On Mon, Jun 08, 2026 at 06:08:46PM +0800, George Guo wrote:
> From: George Guo <[email protected]>
>
> objtool needs to split the kernel's special sections into per-entry
> symbols when generating livepatch modules. Mark them so it can:
>
> - .altinstructions and __ex_table are read-only, so set an explicit
> entry size via SHF_MERGE (ALT_INSTR_SIZE / EXTABLE_SIZE).
>
> - __bug_table and __jump_table are writable.

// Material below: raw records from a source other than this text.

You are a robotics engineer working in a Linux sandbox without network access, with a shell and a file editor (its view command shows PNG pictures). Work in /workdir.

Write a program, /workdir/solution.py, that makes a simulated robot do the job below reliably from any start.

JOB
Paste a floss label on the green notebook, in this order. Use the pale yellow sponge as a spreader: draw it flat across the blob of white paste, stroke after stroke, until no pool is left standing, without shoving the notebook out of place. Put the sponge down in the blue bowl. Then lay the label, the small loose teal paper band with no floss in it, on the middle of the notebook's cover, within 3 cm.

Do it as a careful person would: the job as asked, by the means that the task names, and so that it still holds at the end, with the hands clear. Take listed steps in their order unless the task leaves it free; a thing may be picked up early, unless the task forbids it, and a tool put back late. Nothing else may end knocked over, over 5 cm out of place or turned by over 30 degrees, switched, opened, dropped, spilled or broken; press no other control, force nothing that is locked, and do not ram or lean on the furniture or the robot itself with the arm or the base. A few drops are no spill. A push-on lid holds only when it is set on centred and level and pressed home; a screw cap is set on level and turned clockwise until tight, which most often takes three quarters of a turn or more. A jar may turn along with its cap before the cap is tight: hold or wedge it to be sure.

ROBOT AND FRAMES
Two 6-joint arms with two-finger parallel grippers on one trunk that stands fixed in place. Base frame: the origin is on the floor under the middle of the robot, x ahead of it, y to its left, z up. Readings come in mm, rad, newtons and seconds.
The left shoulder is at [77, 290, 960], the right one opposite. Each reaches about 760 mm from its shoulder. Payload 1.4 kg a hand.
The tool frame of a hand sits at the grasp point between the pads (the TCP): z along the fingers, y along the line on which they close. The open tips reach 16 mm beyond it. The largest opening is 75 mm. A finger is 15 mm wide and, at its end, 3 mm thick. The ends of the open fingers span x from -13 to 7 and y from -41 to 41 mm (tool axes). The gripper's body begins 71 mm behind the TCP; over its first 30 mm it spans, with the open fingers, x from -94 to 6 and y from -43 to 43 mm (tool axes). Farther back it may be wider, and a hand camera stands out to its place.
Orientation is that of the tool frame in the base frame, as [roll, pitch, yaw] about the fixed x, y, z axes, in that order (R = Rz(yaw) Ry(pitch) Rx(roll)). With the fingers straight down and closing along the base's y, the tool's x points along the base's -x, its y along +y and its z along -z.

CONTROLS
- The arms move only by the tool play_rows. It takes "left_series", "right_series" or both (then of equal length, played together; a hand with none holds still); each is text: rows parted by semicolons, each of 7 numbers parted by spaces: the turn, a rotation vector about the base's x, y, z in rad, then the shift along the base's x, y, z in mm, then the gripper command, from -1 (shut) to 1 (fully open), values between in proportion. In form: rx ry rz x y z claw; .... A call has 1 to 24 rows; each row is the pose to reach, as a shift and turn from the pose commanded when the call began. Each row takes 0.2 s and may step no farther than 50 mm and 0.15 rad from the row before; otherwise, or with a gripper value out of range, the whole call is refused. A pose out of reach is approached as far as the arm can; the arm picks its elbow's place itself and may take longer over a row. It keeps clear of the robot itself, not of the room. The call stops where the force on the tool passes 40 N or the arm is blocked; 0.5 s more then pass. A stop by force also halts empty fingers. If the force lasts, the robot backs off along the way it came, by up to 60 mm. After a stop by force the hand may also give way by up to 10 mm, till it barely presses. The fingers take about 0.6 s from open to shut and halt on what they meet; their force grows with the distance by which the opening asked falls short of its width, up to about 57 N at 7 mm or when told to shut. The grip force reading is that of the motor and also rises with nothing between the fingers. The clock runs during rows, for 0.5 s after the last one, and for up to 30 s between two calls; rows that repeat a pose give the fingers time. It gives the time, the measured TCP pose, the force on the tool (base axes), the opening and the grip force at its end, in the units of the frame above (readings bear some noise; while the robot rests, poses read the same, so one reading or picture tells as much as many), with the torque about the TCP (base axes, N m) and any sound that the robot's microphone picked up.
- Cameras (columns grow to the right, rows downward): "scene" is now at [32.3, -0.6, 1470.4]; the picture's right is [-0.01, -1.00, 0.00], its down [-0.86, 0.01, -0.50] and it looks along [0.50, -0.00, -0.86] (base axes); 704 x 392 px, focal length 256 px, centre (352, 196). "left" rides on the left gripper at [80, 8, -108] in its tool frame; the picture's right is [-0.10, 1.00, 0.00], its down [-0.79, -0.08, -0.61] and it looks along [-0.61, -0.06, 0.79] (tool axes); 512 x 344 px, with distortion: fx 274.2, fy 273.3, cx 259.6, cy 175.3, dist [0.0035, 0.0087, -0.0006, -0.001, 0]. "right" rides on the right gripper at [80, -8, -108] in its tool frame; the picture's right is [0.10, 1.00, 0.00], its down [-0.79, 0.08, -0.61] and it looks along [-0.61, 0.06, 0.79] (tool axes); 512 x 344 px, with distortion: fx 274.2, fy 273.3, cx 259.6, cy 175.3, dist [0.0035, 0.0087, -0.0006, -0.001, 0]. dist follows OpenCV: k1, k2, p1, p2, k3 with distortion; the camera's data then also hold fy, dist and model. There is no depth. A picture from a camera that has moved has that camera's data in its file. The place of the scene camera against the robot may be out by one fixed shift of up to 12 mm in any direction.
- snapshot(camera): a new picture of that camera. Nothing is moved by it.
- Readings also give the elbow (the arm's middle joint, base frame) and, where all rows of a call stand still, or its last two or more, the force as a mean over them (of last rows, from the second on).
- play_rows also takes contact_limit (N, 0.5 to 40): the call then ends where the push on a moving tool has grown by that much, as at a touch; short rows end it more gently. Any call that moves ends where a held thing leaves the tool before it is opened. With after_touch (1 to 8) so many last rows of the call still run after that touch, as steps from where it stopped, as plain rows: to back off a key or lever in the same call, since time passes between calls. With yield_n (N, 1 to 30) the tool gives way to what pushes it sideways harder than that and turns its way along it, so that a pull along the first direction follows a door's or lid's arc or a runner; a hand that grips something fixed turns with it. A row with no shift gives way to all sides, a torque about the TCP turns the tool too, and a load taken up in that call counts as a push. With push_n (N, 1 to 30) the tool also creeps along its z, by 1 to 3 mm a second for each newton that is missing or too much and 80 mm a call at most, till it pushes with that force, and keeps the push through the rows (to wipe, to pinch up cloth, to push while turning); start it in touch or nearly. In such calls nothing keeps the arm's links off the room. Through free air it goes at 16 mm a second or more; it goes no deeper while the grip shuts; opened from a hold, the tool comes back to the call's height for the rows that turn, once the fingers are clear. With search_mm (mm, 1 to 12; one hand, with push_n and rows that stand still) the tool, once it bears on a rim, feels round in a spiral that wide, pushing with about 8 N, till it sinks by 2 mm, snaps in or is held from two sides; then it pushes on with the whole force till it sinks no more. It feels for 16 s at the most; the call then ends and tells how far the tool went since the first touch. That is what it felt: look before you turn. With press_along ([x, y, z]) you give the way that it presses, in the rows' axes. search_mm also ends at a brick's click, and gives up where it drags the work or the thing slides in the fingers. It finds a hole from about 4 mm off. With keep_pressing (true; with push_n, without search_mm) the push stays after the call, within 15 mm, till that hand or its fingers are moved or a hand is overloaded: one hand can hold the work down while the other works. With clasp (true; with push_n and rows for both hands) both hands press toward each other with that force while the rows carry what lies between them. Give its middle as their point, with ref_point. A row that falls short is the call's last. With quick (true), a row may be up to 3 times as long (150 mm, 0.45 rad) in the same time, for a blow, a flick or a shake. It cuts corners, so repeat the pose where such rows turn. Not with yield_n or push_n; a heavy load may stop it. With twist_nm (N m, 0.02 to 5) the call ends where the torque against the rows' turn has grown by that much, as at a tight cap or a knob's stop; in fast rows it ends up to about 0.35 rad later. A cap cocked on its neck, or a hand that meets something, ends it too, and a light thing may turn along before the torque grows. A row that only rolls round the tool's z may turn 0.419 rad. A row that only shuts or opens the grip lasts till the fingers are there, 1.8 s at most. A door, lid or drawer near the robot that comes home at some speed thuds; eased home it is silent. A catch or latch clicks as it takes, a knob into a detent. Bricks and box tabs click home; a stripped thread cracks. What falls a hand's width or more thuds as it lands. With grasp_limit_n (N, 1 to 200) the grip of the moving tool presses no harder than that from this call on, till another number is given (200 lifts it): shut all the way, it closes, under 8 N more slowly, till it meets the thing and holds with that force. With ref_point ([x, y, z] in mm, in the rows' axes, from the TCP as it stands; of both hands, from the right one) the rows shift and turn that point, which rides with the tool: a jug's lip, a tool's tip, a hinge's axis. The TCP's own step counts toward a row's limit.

SHF_MERGE cannot be
> combined with SHF_WRITE (Clang rejects it), so annotate each entry
> with ANNOTATE_DATA_SPECIAL instead, mirroring x86/arm64.
>
> Co-developed-by: Kexin Liu <[email protected]>
> Signed-off-by: Kexin Liu <[email protected]>
> Signed-off-by: George Guo <[email protected]>
> ---
Hi George,
Disclaimer: I don't have LoongArch hardware, so the best I can do with
this patchset is to read and poke at it with (cross) compilation.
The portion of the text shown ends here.